After the onset of the Great War, both Whipple and Cleveland volunteered for the Red Cross in Italy, in addition to their friend Erichsen. During the war, Whipple also worked to address the Spanish flu pandemic and transport people displaced due to the war to Bagni di Lucca by providing humanitarian aid. Erichsen contracted Spanish influenza during the 1918 flu pandemic, and died shortly after the end of the war. Cleveland also died several days later from the flu after nursing for Erichsen.[2]

Whipple continued to travel around Europe and advocate for women's issues around the continent. In 1928, A Famous Corner of Tuscany written by her was published. It was dedicated to Cleveland.[2][8][9]

In 1930, Evangeline fell ill while traveling in London, and died shortly after in 1930. She was buried alongside Cleveland in the English Cemetery section in Bagni di Lucca.[2] In her will, she left millions of dollars to schools, churches, people, and Native American programs in Minnesota that she worked with.[2] It is believed that she gave a total of what would have been $53 million in 2013 to the St. Mary's School for Girls, now called the Shattuck-Saint Mary's.[10]

Archived at the Minnesota Historical Society is the correspondence, described as love letters, between Evangeline and Cleveland. It is part of the Whipple-Scandrett collection.[8]

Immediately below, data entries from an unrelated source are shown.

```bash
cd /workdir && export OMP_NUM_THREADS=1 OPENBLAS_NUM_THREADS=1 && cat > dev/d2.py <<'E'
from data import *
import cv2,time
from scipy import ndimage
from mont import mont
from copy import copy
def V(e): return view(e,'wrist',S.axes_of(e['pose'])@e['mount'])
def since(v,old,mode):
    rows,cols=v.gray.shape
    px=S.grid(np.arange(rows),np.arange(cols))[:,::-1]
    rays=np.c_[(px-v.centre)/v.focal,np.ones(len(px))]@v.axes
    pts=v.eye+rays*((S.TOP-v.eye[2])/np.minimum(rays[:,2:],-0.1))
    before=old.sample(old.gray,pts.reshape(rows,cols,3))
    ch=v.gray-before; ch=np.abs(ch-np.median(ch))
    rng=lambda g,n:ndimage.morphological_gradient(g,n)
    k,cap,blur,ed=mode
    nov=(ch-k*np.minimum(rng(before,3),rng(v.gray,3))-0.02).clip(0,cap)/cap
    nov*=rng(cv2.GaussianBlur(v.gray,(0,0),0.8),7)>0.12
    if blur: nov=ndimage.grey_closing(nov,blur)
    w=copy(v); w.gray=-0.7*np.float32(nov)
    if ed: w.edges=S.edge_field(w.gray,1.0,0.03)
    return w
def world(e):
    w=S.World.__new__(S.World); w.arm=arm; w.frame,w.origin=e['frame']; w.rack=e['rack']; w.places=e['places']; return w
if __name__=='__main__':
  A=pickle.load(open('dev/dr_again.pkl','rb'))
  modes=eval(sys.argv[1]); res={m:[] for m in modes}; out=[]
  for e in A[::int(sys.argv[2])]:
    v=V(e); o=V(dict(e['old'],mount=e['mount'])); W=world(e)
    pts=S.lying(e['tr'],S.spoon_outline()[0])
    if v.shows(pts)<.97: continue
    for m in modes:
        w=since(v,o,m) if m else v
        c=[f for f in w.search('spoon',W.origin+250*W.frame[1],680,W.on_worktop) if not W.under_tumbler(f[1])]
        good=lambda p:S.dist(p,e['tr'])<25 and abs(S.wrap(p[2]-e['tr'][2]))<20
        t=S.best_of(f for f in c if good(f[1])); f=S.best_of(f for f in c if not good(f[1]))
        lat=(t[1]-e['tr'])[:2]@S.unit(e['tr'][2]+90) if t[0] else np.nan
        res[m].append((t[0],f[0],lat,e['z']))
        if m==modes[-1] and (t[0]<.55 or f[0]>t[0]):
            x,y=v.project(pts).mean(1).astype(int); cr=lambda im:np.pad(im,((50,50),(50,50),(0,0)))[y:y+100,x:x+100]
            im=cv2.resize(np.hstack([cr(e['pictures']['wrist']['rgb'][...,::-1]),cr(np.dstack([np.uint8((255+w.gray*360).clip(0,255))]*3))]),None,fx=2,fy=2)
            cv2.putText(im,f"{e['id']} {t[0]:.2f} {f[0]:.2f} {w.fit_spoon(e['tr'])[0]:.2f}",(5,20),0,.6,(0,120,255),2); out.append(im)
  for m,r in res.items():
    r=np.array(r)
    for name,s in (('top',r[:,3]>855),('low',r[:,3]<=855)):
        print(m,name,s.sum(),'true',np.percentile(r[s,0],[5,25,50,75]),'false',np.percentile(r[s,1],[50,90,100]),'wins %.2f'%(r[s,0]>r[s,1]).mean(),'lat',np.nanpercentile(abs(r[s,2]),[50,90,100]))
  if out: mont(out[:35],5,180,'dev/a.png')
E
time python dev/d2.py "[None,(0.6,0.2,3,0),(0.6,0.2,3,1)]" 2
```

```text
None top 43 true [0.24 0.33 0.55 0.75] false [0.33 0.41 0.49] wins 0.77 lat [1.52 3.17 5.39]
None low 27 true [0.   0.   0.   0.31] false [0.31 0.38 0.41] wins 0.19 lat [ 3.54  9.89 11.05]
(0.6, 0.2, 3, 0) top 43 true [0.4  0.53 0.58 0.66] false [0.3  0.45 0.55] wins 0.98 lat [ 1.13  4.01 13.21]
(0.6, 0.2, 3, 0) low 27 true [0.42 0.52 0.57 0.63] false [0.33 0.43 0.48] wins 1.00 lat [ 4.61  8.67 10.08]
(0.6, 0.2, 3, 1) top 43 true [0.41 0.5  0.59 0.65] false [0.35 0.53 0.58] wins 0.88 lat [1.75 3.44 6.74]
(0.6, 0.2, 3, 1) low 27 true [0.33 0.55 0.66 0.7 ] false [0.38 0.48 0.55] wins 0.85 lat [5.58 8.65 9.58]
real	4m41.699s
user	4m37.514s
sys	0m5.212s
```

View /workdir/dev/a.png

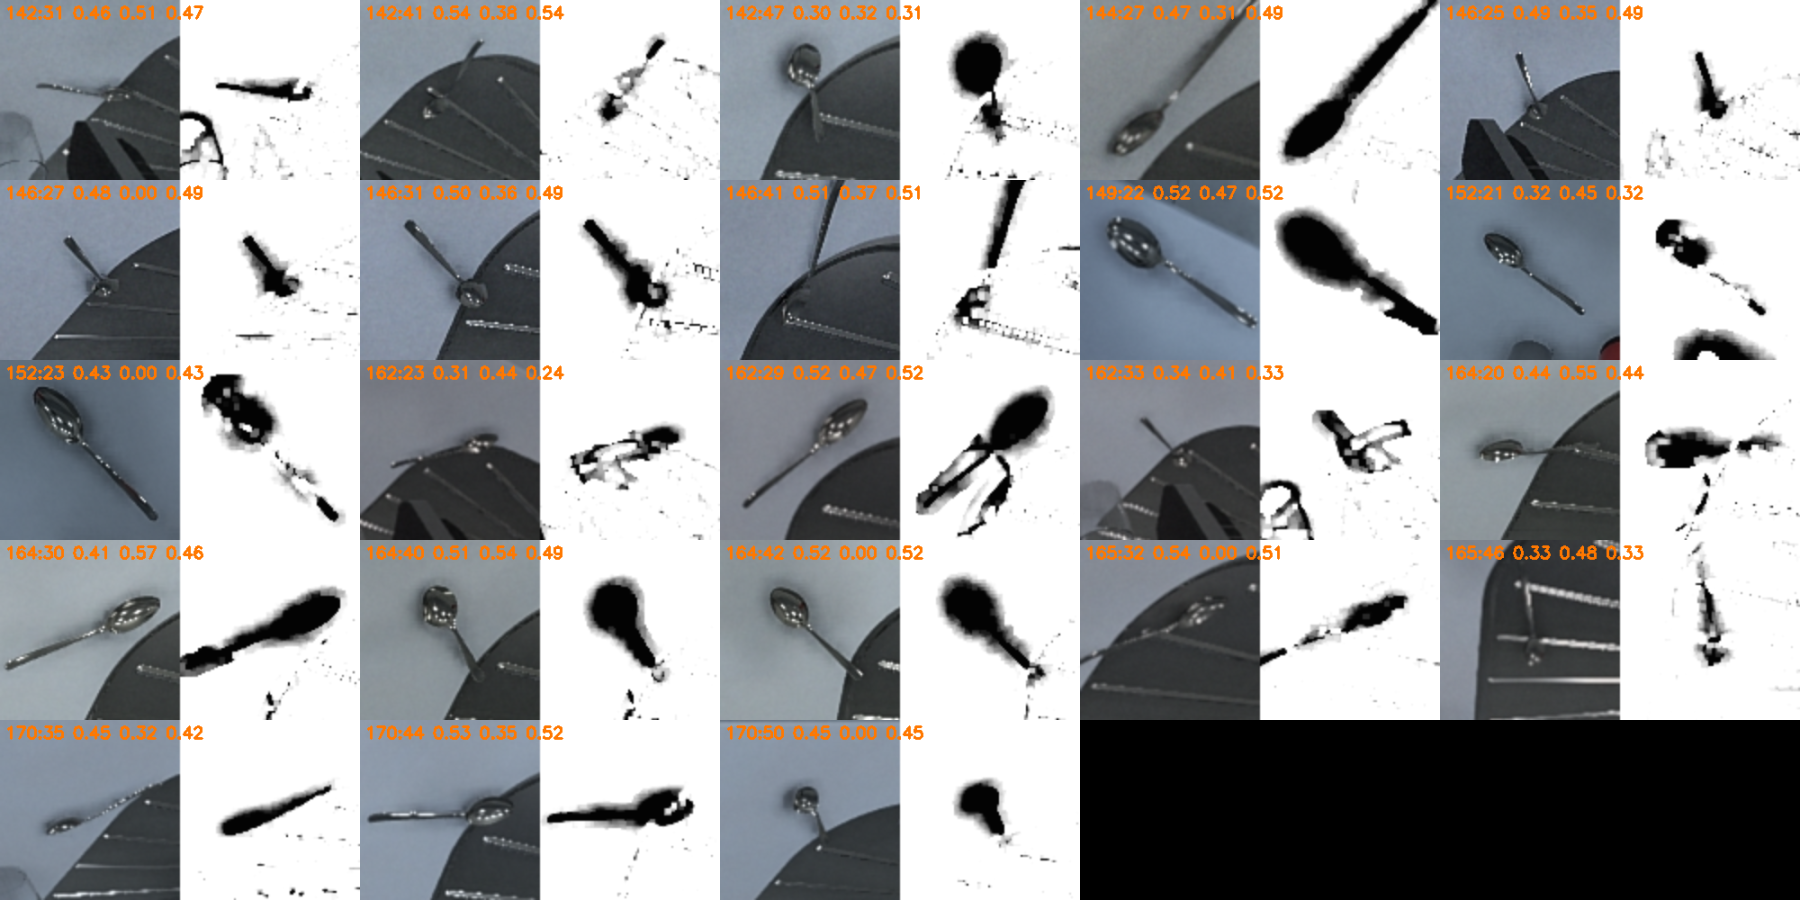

Her influence on the Faribault, Minnesota area was portrayed in Rice County Historical Society's version of A Night at the Museum that features historical people in a 2013 event.[11] The historical society received a grant from Minnesota Historical Society in the amount of $9,800 to produce archives of Whipple's life. Tilly Laskey, who traveled to Tuscany to research Whipple's live and is considered the "premier historian" on her legacy, was expected to be commissioned to work on the project called "Hidden in Plain Sight: Recovering Evangeline Marrs Whipple’s Minnesota Story Through Archival Research."[10]